IDG, the parent of MacWorld, PC World, ComputerWorld, InfoWorld and about 100 other variants and localized versions, has long published poorly written trash to serve its advertisers, not its readers.
For example: InfoWorld Publishes False Report on Mac Security
I got so tired of IDG, ZDnet, CNET and more CNET that I started writing myth deconstructions and realized that many of these writers not only know nothing about their subject matter, but also use a lot of words without any grasp of their meaning. My favorites are "proprietary" and "anecdotal."
What has really impressed me is that the power and reputation associated with IT trade magazines is really undeserved. There is so little information, they are so poorly written, and so full of gratuitious ignorance that it has been a bit of an eye-opener on the media in general. I once naievely thought that one needed qualifications in order to write. That is not the case.
This PC World isue simply offers more proof that IDG and other magazines have no credibility and just publish enough fluff to hold together their ad space.
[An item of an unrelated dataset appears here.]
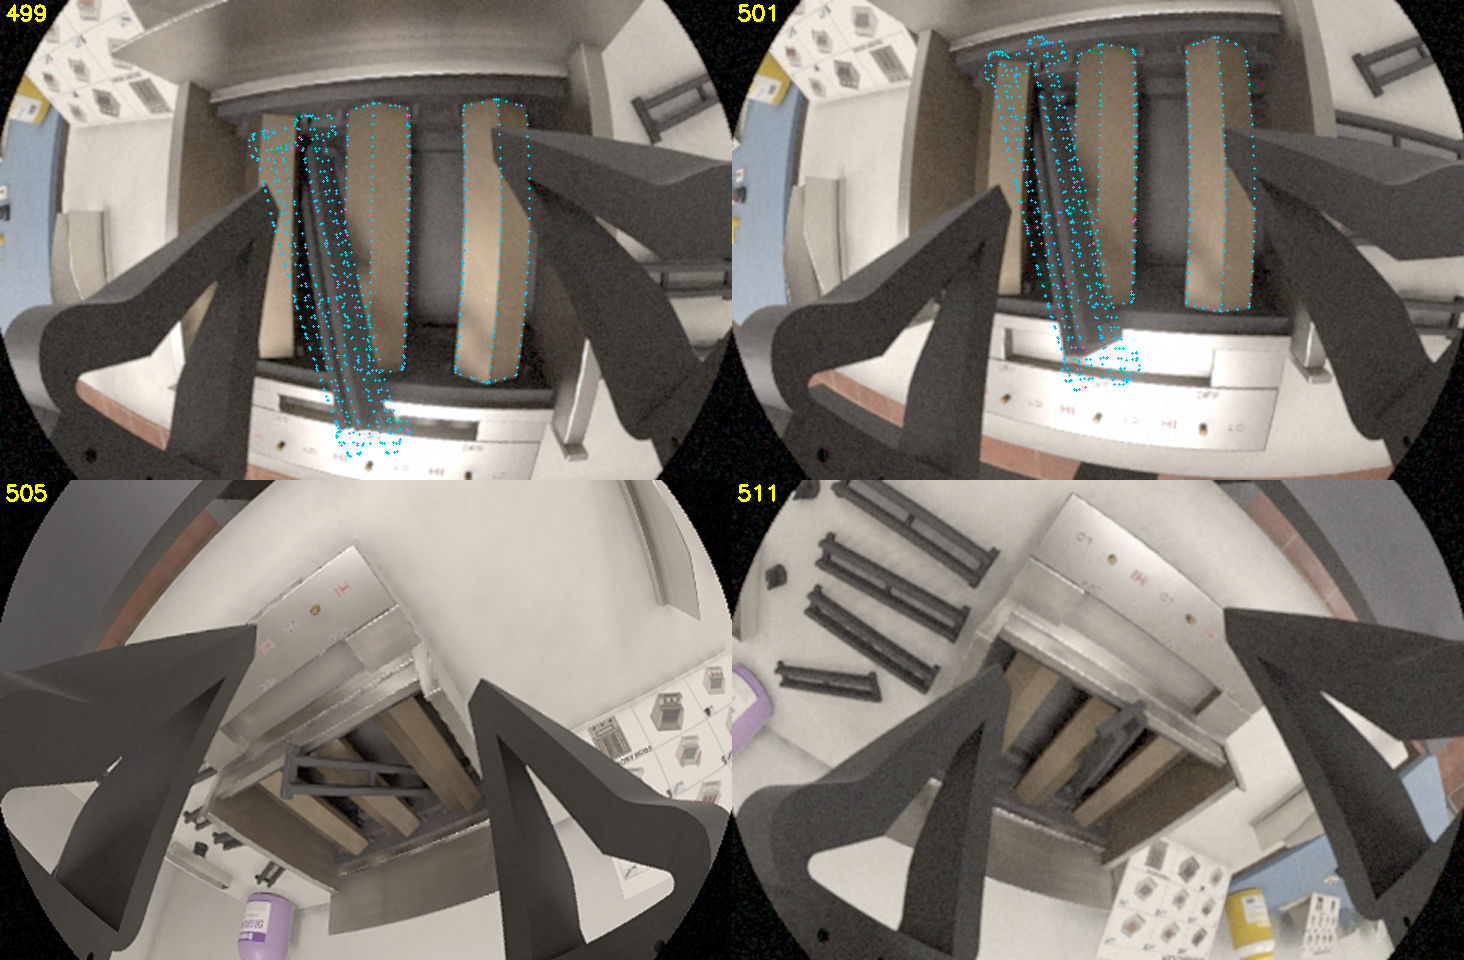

And that's too bad, because they used to be a GOOD magazine. These are some things that sent MacWorld down the tubes, and they are responsible for most of them.
So after being a Macworld purchaser and later subscriber for over 10 years, I let my sub end in May 2006.
That's what they used to call their advertising-review policy.
I can't say that they always followed it, but they seemed to take it seriously enough in the past. They wrote articles on it, and they were not afraid to give a half-star rating when warranted. And I remember they often gave one or two-star ratings to prime advertisers like Apple. (They used to use stars, not mice.)
The US free market: two halves of a government-granted duopoly are free to set the market price.